Since the first ARM systems (may be before) you can’t upgrade things on your own, i had an Air which can be SSD upgraded but not memory upgraded. Memory can only be upgraded from factory.
One thing that will potentially future-proof the new Mac Mini is that the SSD is on a removable board. It's a custom Apple design but someone's already hand made their own upgrade. Wouldn't be surprised if there will be 3rd party upgrades commercially available within a year.
> € 230,00 for +8 MB RAM?! There are places you can get that for a tenth of that price.
"Comparing our memory to other system's memory actually isn't equivalent [...] because of the fact that we have such an efficient use of memory, and we use memory compression, and we have a unified memory architecture."
- Bob Borchers, Apple vice president of worldwide product marketing (who apparently never heard of zram)
But what's the point in Borcher's comment? Because there's efficient software use of memory, it's legitimate to put a tenfold price marker on the hardware?
Yeah, that doesn't explain why the Intel Mac Pro cheesegrater wanted $3,000 for 160GB of socketed RAM that OWC would sell from the same manufacturer, same speeds, for $1,000 for 192GB.
Sorry Bob, architecture may be different now, but Apple has always been egregious.

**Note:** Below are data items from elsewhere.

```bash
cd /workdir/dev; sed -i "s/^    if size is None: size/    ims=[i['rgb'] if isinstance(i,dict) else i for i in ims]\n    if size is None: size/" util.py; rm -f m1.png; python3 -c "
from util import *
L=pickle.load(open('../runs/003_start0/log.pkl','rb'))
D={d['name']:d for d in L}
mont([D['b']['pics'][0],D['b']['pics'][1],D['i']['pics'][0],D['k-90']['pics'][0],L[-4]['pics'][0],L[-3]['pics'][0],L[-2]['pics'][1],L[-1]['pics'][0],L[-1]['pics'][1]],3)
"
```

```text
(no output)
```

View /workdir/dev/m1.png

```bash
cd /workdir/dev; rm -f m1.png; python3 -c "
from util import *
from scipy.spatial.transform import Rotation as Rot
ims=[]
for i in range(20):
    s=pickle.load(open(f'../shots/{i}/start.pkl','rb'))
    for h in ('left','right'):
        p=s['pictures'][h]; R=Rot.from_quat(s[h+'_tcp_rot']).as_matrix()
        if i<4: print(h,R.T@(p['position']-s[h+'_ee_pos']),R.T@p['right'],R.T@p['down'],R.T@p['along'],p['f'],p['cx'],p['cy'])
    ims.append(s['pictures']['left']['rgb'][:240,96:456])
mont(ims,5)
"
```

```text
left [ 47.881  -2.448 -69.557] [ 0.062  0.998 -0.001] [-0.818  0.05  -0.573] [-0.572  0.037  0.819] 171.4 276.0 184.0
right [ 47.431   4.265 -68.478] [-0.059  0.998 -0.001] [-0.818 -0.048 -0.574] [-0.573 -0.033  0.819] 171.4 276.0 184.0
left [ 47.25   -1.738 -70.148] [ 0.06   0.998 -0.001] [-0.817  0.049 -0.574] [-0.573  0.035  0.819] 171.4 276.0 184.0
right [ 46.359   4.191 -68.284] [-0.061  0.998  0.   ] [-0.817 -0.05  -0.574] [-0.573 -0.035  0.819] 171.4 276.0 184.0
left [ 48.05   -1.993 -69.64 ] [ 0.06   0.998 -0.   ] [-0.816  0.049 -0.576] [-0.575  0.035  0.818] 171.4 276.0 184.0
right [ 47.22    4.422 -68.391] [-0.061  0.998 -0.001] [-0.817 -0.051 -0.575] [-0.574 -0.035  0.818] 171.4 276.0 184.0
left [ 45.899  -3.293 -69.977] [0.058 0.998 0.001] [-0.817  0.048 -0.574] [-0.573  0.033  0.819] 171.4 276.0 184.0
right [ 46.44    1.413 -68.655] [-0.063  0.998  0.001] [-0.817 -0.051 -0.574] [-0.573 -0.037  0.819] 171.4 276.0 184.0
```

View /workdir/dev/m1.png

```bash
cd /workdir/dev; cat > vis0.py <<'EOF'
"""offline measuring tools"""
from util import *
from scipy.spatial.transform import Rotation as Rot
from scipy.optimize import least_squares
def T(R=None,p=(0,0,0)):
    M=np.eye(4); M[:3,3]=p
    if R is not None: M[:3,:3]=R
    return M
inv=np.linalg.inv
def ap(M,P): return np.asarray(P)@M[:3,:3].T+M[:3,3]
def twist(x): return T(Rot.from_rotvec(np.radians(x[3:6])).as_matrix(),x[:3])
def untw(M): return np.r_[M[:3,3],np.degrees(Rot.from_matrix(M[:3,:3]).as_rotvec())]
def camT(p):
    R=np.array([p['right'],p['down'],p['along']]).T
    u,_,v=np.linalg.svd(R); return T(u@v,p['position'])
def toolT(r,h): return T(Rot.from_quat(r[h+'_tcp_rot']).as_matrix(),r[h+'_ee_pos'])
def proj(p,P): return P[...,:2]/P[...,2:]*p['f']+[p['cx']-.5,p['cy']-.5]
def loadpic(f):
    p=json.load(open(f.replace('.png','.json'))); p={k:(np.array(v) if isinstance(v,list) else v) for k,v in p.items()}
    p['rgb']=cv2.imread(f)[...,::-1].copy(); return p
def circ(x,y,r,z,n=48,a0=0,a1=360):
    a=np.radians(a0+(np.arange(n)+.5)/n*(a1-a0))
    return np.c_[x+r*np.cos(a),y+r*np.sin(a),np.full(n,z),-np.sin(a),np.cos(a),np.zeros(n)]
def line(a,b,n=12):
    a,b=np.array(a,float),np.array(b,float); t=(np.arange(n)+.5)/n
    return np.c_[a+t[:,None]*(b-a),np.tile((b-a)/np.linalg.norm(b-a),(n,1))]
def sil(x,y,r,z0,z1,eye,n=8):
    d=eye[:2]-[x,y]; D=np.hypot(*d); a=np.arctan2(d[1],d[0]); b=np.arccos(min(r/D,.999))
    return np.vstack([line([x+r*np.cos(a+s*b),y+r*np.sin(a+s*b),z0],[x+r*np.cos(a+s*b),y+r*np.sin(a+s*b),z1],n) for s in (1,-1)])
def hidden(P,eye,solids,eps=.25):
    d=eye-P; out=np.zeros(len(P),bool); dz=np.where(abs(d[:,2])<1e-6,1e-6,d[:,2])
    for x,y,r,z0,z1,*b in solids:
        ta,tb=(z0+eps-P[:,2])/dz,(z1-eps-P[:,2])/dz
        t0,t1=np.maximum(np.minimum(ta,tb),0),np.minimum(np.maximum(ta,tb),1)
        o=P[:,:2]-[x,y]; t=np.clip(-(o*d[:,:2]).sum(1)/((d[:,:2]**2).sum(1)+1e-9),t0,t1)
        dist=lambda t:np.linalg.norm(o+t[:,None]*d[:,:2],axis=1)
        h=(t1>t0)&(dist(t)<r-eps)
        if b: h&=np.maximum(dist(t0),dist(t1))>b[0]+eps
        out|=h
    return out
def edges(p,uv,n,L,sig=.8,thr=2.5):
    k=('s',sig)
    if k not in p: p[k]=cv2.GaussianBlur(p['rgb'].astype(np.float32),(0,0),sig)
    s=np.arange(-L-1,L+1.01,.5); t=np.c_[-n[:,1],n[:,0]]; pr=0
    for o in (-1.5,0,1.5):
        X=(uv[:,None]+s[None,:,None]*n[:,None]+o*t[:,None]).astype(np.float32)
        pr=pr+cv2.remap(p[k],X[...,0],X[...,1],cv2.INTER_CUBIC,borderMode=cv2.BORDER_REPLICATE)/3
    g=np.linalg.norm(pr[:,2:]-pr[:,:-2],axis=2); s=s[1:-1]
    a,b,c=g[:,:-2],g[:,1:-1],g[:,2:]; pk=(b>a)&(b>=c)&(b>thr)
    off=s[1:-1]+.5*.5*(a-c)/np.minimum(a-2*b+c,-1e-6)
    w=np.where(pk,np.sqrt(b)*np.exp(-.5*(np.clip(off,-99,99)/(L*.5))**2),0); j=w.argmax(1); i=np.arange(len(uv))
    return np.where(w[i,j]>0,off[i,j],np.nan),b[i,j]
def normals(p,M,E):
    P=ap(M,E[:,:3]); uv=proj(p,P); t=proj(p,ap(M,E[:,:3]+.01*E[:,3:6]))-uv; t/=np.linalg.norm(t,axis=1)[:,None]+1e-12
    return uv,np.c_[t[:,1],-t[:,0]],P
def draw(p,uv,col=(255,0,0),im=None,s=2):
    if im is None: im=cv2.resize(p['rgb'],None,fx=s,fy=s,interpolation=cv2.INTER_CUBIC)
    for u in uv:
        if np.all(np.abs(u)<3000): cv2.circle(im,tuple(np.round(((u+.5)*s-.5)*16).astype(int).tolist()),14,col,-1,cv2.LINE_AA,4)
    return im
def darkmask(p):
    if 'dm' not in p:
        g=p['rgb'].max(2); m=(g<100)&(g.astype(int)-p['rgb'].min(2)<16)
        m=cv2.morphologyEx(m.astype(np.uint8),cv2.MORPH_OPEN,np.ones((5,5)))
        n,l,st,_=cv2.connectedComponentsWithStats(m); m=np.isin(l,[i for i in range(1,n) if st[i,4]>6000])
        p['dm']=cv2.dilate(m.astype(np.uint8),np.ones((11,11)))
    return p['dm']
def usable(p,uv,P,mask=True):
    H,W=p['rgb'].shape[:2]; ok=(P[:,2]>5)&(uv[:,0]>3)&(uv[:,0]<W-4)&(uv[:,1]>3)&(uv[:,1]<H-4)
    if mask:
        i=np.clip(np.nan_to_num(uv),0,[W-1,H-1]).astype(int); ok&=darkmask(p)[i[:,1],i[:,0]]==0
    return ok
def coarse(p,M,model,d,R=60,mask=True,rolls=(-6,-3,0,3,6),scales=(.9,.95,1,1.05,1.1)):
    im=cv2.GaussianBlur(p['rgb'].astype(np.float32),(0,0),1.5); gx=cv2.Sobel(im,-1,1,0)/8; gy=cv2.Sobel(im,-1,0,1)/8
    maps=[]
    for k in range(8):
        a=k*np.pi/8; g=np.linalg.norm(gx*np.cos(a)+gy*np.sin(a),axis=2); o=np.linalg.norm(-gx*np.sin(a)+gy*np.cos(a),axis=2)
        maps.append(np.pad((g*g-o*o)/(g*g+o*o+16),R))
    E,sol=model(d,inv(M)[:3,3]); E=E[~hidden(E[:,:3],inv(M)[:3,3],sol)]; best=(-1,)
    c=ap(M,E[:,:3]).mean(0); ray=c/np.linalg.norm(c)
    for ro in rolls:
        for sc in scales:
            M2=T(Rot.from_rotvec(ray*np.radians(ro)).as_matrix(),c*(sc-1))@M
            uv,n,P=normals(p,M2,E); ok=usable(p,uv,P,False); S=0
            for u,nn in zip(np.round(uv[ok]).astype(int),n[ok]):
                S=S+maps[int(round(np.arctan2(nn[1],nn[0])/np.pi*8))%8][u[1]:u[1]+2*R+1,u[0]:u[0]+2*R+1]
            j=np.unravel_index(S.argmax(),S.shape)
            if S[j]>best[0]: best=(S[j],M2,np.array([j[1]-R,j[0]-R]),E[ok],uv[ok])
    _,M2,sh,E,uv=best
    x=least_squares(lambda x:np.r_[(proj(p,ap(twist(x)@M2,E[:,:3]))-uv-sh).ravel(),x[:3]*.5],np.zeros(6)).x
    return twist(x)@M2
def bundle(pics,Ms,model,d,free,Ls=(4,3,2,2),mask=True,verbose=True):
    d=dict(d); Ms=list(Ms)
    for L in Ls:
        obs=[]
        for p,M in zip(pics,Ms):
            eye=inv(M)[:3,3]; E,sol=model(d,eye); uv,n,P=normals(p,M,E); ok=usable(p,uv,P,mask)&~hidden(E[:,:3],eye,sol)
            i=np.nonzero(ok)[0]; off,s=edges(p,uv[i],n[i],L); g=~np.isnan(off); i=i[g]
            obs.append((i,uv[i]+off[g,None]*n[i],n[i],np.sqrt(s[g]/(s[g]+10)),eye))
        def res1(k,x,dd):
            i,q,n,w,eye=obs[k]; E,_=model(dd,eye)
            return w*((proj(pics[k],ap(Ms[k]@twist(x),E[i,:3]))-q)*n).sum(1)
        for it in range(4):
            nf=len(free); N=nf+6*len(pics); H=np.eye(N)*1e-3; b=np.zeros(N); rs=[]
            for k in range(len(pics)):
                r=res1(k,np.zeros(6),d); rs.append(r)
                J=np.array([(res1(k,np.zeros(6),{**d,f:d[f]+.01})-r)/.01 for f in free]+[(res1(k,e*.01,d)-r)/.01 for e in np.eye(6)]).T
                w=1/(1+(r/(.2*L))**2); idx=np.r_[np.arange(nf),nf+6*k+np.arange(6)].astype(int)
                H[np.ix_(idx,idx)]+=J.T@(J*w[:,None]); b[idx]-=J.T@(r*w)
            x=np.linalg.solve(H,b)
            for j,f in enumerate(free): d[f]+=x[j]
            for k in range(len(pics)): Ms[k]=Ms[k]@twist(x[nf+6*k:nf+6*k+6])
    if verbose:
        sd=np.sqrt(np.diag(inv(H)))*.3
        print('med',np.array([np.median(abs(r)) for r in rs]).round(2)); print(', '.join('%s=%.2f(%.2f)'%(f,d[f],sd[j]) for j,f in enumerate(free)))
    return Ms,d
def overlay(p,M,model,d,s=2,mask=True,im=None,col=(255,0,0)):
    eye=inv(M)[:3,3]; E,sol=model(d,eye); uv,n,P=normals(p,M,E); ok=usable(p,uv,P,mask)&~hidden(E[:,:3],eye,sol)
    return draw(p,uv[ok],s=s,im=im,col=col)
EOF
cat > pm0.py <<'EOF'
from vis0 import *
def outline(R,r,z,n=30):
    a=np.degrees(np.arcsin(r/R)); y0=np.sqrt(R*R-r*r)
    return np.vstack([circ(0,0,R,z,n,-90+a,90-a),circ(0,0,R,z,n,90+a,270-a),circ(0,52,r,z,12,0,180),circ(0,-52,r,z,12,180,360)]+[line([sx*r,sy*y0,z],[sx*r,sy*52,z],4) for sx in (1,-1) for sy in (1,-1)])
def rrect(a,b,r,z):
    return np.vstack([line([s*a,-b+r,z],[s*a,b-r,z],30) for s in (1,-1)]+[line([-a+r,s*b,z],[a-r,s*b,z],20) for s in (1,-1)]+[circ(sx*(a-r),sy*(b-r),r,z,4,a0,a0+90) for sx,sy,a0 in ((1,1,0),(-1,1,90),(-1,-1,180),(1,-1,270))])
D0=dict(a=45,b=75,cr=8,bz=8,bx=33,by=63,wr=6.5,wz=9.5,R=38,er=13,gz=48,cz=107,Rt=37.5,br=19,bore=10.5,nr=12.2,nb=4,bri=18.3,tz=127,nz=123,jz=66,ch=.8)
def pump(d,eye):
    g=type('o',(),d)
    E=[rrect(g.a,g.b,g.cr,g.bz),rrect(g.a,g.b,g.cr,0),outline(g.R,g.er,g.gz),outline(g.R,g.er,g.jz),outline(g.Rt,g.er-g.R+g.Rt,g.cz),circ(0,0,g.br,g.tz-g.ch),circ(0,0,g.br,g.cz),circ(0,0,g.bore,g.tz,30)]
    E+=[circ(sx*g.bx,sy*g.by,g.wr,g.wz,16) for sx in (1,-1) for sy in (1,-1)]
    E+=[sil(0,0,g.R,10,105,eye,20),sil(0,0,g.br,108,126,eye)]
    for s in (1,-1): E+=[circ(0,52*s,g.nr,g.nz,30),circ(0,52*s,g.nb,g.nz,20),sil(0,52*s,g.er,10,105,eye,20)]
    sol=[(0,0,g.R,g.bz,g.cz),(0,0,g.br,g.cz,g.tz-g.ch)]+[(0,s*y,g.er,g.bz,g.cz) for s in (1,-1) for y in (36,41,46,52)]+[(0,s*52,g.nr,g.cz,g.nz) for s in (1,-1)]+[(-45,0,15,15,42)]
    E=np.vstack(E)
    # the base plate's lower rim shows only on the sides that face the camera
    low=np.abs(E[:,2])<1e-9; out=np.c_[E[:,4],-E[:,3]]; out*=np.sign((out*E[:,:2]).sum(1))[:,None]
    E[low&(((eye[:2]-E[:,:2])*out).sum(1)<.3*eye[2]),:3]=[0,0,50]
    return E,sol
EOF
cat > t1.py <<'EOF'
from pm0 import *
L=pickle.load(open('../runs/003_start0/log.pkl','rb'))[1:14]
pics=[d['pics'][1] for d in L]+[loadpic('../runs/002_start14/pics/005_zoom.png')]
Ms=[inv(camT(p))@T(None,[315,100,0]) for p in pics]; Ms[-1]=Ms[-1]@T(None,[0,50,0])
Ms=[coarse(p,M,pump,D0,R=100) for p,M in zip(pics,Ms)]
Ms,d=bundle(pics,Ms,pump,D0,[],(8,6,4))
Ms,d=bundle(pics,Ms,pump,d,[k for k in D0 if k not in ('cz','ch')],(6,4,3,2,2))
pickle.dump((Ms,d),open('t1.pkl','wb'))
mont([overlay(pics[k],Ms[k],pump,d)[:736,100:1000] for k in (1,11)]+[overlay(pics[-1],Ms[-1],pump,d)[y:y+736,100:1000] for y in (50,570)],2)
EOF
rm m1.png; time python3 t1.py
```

They have variations of the program in some European countries. It's been a long time for me, but in the UK they used to just whitelist university domains (we didn't use .edu TLDs either).
We use .ac.uk though (and much of the non-USA world uses .ac.ccTLD similarly) so no need to whitelist individual university domains. I don't know about Apple, but that's a common approach. (And does irritate some where they don't use either and get missed, Canada for example.)